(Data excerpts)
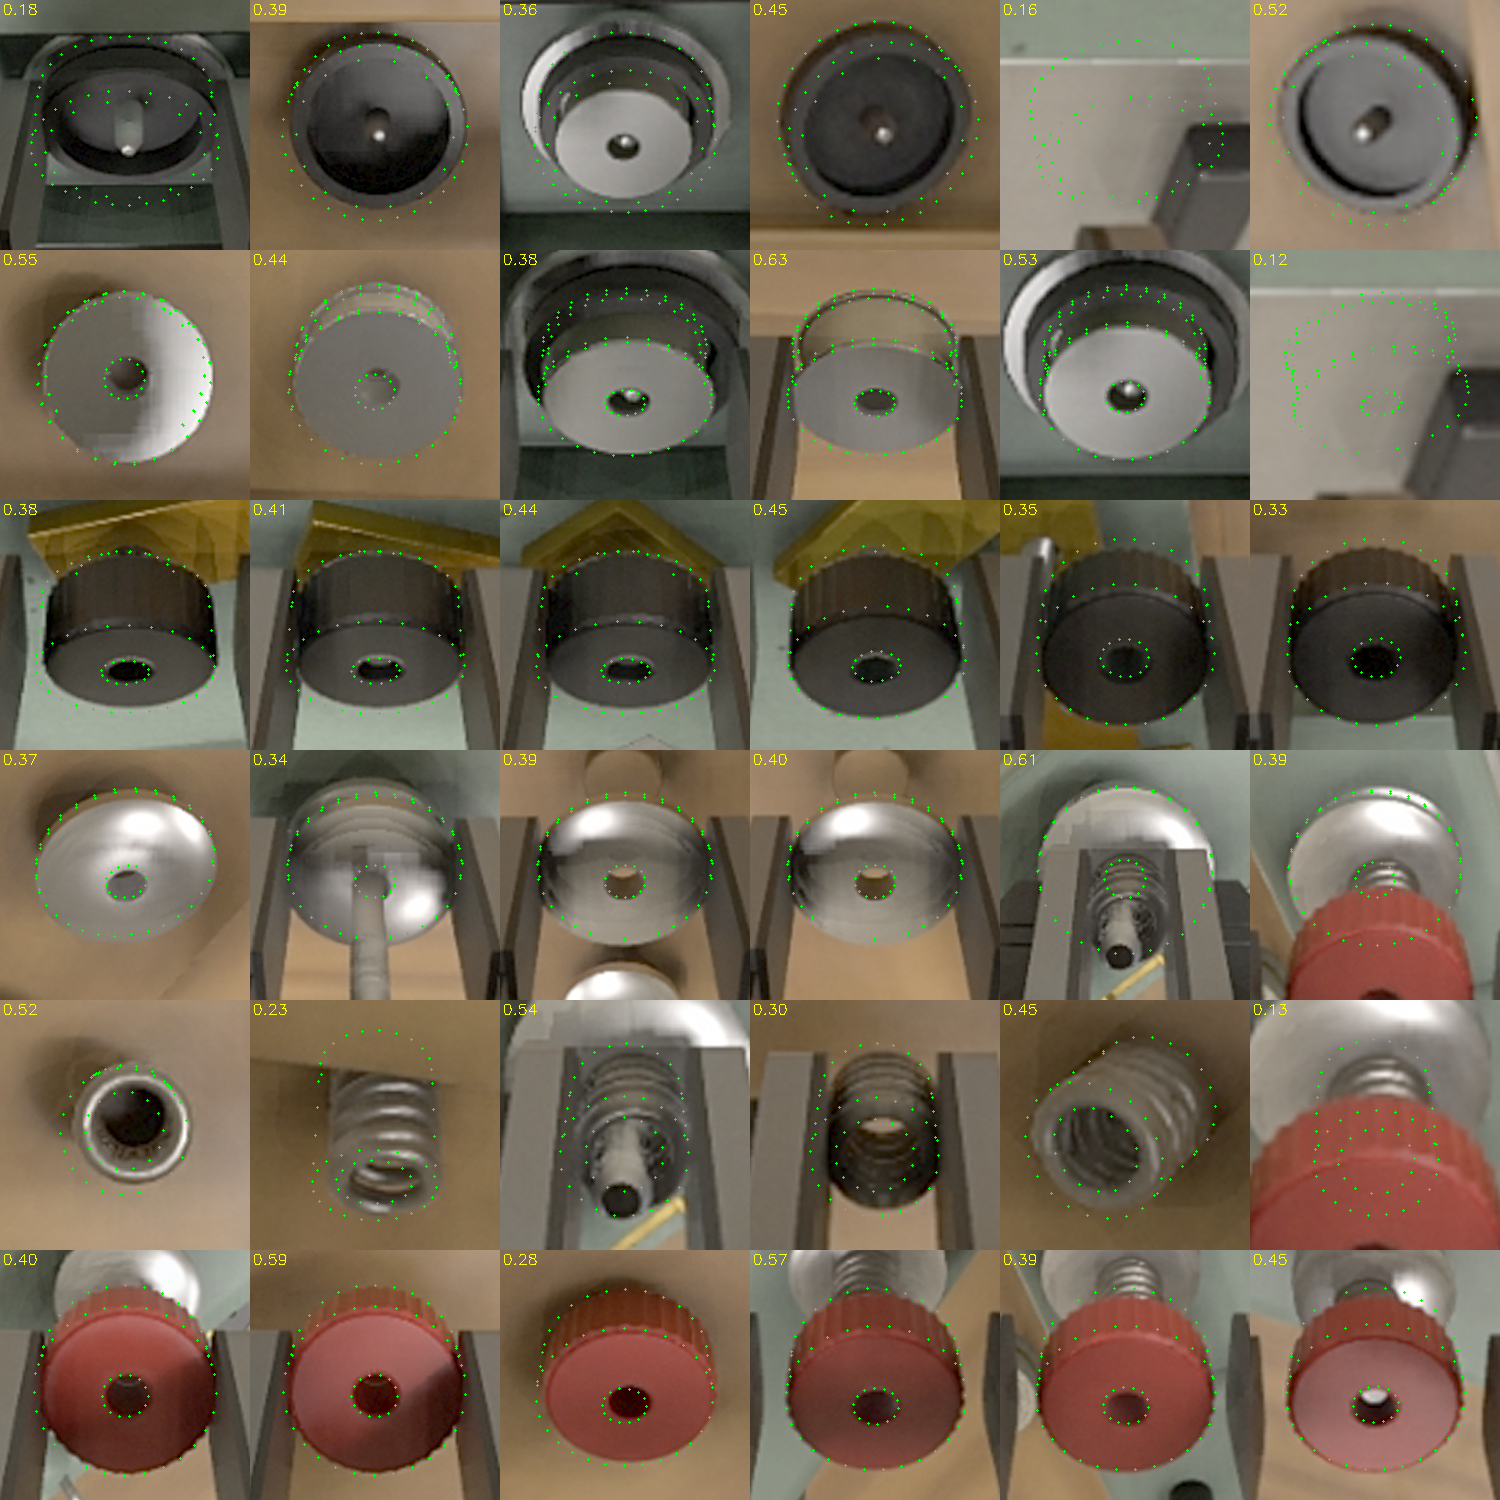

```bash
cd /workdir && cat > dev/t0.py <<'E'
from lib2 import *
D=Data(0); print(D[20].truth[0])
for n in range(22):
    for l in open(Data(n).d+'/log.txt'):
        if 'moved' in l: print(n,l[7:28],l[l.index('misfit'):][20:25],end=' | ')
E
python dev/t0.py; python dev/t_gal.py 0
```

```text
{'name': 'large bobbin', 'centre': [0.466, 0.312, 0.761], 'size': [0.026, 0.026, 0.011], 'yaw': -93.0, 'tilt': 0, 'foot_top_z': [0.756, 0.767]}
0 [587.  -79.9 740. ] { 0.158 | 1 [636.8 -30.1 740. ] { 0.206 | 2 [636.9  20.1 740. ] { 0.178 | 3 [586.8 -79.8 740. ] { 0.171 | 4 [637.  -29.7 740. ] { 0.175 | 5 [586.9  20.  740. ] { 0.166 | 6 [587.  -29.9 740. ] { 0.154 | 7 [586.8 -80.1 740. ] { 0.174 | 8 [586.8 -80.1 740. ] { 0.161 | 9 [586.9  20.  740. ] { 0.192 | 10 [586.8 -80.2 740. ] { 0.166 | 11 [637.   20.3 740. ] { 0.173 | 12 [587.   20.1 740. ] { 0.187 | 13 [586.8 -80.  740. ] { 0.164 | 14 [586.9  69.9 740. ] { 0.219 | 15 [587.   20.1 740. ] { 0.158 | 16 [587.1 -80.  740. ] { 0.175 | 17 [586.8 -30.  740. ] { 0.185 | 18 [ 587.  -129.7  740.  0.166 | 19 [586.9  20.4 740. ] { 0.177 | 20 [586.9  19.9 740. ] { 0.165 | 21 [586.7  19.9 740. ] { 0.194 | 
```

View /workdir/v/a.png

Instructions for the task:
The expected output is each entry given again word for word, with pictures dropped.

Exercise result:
```bash
cd /workdir && cat > dev/t0.py <<'E'
from lib2 import *
D=Data(0); print(D[20].truth[0])
for n in range(22):
    for l in open(Data(n).d+'/log.txt'):
        if 'moved' in l: print(n,l[7:28],l[l.index('misfit'):][20:25],end=' | ')
E
python dev/t0.py; python dev/t_gal.py 0
```

```text
{'name': 'large bobbin', 'centre': [0.466, 0.312, 0.761], 'size': [0.026, 0.026, 0.011], 'yaw': -93.0, 'tilt': 0, 'foot_top_z': [0.756, 0.767]}
0 [587.  -79.9 740. ] { 0.158 | 1 [636.8 -30.1 740. ] { 0.206 | 2 [636.9  20.1 740. ] { 0.178 | 3 [586.8 -79.8 740. ] { 0.171 | 4 [637.  -29.7 740. ] { 0.175 | 5 [586.9  20.  740. ] { 0.166 | 6 [587.  -29.9 740. ] { 0.154 | 7 [586.8 -80.1 740. ] { 0.174 | 8 [586.8 -80.1 740. ] { 0.161 | 9 [586.9  20.  740. ] { 0.192 | 10 [586.8 -80.2 740. ] { 0.166 | 11 [637.   20.3 740. ] { 0.173 | 12 [587.   20.1 740. ] { 0.187 | 13 [586.8 -80.  740. ] { 0.164 | 14 [586.9  69.9 740. ] { 0.219 | 15 [587.   20.1 740. ] { 0.158 | 16 [587.1 -80.  740. ] { 0.175 | 17 [586.8 -30.  740. ] { 0.185 | 18 [ 587.  -129.7  740.  0.166 | 19 [586.9  20.4 740. ] { 0.177 | 20 [586.9  19.9 740. ] { 0.165 | 21 [586.7  19.9 740. ] { 0.194 | 
```

View /workdir/v/a.png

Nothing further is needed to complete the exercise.